Die Kündigungserklärung eines Versicherungsnehmers einer Lebensversicherung enthält – jedenfalls bei einem Bezugsrecht auf den Todesfall – ohne weitere Anhaltspunkte nicht automatisch den Widerruf dieses Bezugsrechts. Es gibt keinen Erfahrungssatz, wonach die Kündigung eines Lebensversicherungsvertrages durch den Versicherungsnehmer stets zugleich den Widerruf der Bezugsberechtigung auf den Todesfall enthält. Vielmehr ist auch in einem solchen Fall die Frage, ob die Kündigung konkludent nach dem Willen des Versicherungsnehmers ebenfalls einen Widerruf der Bezugsberechtigung enthalten soll, durch Auslegung seiner Erklärung zu beantworten.

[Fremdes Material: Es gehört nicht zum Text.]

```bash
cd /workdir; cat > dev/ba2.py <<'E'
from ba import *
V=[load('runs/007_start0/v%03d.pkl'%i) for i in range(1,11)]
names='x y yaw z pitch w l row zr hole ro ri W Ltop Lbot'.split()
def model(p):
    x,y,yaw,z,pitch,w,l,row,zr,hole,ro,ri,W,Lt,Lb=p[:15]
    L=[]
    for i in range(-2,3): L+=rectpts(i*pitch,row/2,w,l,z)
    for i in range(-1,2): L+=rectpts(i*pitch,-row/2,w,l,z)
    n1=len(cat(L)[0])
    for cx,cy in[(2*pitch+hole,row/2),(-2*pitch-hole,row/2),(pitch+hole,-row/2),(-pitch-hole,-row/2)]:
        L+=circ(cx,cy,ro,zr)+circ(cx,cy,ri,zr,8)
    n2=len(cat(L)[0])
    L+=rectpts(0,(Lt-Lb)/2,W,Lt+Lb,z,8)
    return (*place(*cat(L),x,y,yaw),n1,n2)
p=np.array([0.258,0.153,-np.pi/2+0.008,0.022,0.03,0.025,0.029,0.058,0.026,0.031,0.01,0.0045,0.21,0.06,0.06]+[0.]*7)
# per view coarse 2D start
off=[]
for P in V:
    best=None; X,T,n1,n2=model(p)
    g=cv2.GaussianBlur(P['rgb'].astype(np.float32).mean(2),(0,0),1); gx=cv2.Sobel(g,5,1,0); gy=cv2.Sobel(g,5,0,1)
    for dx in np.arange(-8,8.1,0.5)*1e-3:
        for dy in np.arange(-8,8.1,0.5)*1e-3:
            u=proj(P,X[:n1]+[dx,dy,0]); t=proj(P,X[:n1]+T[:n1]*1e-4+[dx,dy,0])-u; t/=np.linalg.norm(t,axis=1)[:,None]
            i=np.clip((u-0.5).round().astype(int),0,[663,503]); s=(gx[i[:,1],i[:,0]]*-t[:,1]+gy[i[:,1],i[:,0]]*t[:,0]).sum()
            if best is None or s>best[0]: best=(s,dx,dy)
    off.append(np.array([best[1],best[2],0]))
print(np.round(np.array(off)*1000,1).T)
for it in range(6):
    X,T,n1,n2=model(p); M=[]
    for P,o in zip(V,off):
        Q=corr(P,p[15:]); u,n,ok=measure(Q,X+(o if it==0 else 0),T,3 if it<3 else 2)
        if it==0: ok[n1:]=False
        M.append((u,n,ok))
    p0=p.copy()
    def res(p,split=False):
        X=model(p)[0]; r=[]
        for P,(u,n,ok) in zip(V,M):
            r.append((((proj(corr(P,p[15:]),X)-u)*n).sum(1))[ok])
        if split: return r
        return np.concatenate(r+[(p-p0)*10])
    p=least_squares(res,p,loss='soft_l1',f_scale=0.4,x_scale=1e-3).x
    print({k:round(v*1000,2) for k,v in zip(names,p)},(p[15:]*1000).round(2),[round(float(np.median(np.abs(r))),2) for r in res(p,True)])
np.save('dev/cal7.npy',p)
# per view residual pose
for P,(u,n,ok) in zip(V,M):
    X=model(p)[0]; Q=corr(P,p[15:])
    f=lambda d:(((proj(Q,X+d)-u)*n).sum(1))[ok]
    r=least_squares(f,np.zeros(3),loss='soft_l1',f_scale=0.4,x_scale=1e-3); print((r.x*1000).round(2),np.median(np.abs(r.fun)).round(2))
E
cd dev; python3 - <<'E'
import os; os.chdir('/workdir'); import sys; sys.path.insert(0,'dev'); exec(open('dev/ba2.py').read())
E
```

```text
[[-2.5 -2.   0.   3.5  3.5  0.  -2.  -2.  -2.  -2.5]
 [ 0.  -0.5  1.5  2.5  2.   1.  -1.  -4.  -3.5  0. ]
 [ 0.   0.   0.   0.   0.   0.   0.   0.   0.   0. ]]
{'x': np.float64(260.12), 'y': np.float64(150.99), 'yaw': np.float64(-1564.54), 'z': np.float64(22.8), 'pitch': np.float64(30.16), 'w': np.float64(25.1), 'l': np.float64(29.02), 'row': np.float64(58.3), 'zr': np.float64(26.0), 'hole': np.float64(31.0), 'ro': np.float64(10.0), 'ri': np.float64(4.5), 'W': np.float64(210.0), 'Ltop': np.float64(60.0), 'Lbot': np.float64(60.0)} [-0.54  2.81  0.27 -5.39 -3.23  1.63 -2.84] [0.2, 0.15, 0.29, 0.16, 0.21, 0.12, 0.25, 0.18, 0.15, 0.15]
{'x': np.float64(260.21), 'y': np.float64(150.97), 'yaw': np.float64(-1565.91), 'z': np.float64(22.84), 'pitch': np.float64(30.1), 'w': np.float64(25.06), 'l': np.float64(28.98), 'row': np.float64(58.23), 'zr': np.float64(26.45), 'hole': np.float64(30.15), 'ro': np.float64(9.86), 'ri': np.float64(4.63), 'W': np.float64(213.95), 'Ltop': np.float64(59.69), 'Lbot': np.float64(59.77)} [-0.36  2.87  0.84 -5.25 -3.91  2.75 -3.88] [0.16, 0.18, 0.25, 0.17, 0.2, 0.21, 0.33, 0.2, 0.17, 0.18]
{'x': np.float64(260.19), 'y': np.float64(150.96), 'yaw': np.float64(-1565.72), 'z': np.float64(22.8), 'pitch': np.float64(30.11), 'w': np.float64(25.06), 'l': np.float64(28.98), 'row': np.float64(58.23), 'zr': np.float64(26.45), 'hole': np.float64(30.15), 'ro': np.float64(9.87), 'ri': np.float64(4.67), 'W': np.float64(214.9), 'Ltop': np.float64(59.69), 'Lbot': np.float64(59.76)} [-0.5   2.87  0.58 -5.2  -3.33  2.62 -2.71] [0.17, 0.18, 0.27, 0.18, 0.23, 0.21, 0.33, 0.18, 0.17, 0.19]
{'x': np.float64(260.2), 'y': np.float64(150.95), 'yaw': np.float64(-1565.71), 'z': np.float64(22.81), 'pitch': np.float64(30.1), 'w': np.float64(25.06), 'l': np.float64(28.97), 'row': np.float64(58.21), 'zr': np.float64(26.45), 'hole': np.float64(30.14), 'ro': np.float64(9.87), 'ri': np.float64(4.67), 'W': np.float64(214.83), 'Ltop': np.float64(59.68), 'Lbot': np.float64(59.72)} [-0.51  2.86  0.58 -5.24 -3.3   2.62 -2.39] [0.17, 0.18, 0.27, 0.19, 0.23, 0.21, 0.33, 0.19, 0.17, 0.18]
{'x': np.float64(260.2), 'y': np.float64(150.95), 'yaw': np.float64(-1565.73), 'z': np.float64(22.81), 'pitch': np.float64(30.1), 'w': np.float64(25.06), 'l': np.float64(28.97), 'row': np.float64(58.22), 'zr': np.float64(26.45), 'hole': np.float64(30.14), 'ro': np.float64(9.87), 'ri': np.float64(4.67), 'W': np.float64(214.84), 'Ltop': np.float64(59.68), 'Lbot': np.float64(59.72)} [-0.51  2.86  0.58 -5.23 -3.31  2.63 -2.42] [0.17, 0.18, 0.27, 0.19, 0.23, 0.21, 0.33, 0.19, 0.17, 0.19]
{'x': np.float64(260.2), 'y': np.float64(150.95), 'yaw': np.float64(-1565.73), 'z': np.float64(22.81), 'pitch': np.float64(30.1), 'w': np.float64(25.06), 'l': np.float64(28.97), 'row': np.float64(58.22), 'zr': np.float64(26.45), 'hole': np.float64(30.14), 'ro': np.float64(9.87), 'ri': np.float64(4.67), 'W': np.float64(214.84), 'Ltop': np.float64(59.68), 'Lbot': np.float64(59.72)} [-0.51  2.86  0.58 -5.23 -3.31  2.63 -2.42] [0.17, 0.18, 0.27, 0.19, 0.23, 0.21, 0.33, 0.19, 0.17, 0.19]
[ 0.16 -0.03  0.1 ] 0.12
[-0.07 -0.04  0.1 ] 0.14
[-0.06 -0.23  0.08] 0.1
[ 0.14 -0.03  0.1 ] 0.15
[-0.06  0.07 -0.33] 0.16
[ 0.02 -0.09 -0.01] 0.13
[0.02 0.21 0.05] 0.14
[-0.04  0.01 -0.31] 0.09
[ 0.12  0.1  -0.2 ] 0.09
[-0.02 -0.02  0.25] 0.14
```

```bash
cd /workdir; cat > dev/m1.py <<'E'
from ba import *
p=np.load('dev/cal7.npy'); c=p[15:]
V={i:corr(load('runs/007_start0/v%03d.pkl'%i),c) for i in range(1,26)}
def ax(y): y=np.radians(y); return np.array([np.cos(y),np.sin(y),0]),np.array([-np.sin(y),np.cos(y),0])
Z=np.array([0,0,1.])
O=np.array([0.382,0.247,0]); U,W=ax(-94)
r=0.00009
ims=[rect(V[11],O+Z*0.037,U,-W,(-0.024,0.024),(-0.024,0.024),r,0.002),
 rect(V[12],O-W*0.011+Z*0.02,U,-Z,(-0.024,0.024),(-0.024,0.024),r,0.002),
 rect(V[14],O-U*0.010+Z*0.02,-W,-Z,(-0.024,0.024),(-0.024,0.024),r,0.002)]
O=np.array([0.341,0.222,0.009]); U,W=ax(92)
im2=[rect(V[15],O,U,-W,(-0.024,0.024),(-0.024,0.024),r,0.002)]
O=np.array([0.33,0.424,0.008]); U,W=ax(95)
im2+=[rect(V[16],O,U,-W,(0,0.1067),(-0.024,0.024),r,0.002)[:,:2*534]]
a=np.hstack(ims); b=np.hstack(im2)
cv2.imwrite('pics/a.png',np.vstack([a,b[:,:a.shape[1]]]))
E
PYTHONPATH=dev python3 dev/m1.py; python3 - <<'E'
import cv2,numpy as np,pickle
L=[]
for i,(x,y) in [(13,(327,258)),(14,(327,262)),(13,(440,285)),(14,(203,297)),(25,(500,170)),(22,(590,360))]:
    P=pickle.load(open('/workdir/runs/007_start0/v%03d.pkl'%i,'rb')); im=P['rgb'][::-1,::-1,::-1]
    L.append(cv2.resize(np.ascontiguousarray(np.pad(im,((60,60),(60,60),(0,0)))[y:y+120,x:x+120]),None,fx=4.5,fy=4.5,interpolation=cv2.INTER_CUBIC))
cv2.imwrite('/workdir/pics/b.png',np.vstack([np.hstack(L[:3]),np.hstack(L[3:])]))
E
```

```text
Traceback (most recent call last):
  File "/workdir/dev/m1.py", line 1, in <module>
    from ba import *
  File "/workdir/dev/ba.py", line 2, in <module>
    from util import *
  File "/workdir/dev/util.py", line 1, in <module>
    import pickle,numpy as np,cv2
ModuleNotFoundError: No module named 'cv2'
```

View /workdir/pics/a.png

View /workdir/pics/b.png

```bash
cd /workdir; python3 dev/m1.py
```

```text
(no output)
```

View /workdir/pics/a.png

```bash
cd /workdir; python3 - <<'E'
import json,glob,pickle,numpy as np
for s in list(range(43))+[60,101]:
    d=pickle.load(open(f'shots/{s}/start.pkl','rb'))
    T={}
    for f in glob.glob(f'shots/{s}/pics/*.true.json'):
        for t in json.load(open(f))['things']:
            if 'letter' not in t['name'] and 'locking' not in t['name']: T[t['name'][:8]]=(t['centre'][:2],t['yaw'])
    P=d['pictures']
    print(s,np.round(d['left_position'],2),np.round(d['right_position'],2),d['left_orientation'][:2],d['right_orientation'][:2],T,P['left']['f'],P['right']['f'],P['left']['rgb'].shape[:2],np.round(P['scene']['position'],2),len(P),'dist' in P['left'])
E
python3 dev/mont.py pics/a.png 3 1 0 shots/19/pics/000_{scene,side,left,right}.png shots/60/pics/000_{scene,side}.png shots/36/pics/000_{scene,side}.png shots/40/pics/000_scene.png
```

(BGH, Urteil vom 22.03.2023 – IV ZR 95/22)
Geringfügiger Belehrungsfehler in der Widerspruchsbelehrung
Die Ausübung des Widerspruchsrechts gemäß § 5a Abs. 1 Satz 1 VVG a.F. (hier: Fassung vom 13. Juli 2001) verstößt gegen Treu und Glauben (§ 242 BGB), wenn ein geringfügiger Belehrungsfehler vorliegt, durch den dem Versicherungsnehmer nicht die Möglichkeit genommen wird, sein Widerspruchsrecht im Wesentlichen unter denselben Bedingungen wie bei zutreffender Belehrung auszuüben (hier: Schriftform statt Textform).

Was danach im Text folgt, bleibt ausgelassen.